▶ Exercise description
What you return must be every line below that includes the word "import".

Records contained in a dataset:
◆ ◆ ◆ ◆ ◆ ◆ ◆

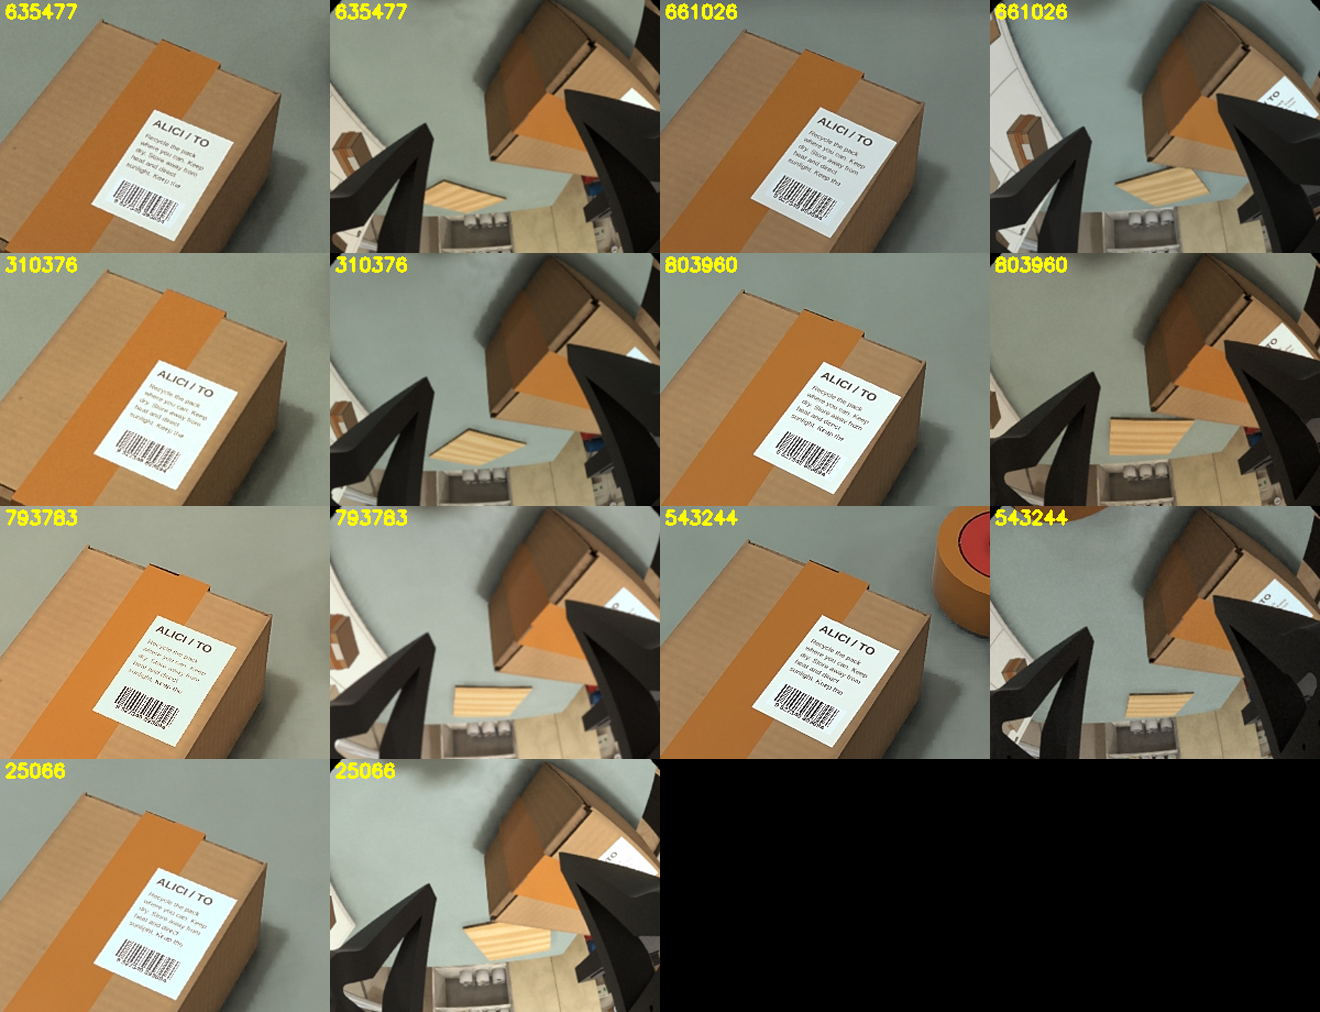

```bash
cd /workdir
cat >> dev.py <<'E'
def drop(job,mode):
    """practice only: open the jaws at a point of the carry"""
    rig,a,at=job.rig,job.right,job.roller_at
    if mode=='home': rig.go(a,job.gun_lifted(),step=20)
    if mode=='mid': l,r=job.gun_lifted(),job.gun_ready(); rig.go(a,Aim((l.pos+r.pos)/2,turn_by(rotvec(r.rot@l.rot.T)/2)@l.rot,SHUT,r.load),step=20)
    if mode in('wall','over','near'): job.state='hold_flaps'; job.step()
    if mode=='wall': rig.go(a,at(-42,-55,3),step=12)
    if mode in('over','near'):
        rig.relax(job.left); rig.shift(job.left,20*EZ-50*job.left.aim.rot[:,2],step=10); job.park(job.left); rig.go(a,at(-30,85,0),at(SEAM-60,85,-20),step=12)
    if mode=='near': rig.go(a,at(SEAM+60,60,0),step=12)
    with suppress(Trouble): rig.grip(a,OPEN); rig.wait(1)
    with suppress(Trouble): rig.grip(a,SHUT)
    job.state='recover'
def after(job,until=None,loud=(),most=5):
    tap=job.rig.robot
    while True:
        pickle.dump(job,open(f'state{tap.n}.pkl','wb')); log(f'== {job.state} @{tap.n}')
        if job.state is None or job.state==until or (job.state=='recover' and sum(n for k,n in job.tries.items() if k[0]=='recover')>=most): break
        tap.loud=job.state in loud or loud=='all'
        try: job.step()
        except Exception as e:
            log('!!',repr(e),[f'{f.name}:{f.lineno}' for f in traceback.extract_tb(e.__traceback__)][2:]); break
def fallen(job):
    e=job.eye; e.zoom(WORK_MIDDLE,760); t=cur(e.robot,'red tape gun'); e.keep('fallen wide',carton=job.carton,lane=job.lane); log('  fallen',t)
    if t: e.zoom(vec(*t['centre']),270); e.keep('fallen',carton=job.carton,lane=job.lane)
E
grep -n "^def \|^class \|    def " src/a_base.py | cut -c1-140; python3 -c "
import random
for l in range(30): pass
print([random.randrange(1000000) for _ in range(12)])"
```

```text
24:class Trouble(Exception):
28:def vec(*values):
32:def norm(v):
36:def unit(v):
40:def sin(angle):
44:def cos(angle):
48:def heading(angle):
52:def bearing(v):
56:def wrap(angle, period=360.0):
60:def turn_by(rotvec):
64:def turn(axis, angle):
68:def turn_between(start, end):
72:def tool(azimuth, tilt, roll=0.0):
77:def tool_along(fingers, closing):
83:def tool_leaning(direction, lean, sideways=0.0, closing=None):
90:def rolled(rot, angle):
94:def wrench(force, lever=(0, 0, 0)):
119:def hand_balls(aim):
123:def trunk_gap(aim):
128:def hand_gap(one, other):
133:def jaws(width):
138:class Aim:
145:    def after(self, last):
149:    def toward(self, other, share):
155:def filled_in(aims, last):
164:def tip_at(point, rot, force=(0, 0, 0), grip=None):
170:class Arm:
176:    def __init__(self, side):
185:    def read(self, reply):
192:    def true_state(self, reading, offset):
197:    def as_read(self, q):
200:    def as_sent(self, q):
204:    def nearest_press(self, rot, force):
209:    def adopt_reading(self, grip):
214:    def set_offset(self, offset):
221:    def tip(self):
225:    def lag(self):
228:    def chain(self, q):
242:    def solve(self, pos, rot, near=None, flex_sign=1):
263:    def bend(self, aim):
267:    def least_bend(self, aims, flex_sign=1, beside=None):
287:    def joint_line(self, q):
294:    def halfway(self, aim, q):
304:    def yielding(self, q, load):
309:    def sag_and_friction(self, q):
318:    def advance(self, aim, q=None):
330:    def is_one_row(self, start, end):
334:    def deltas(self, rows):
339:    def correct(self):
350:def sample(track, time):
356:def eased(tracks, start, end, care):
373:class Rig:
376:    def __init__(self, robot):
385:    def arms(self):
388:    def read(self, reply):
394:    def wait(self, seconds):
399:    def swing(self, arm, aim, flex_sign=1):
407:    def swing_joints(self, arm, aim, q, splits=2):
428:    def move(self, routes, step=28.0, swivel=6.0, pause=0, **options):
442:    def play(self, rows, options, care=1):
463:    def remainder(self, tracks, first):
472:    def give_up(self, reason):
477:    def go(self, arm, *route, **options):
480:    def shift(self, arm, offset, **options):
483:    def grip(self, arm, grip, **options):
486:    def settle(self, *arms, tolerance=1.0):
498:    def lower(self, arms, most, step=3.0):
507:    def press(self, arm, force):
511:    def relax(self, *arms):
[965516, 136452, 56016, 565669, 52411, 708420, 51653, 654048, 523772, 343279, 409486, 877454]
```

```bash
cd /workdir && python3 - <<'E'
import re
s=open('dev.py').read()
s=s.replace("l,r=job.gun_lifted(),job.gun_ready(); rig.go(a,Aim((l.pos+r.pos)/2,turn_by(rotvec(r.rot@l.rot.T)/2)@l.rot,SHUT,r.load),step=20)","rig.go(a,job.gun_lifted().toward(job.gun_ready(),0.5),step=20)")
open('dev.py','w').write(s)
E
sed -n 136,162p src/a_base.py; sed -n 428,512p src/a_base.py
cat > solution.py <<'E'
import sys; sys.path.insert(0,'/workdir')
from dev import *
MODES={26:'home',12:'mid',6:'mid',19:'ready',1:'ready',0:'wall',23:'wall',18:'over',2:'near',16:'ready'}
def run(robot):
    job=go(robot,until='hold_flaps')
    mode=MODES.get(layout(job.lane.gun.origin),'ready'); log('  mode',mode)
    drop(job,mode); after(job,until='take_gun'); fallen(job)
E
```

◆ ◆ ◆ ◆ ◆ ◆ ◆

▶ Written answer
import random
import re
import sys; sys.path.insert(0,'/workdir')
from dev import *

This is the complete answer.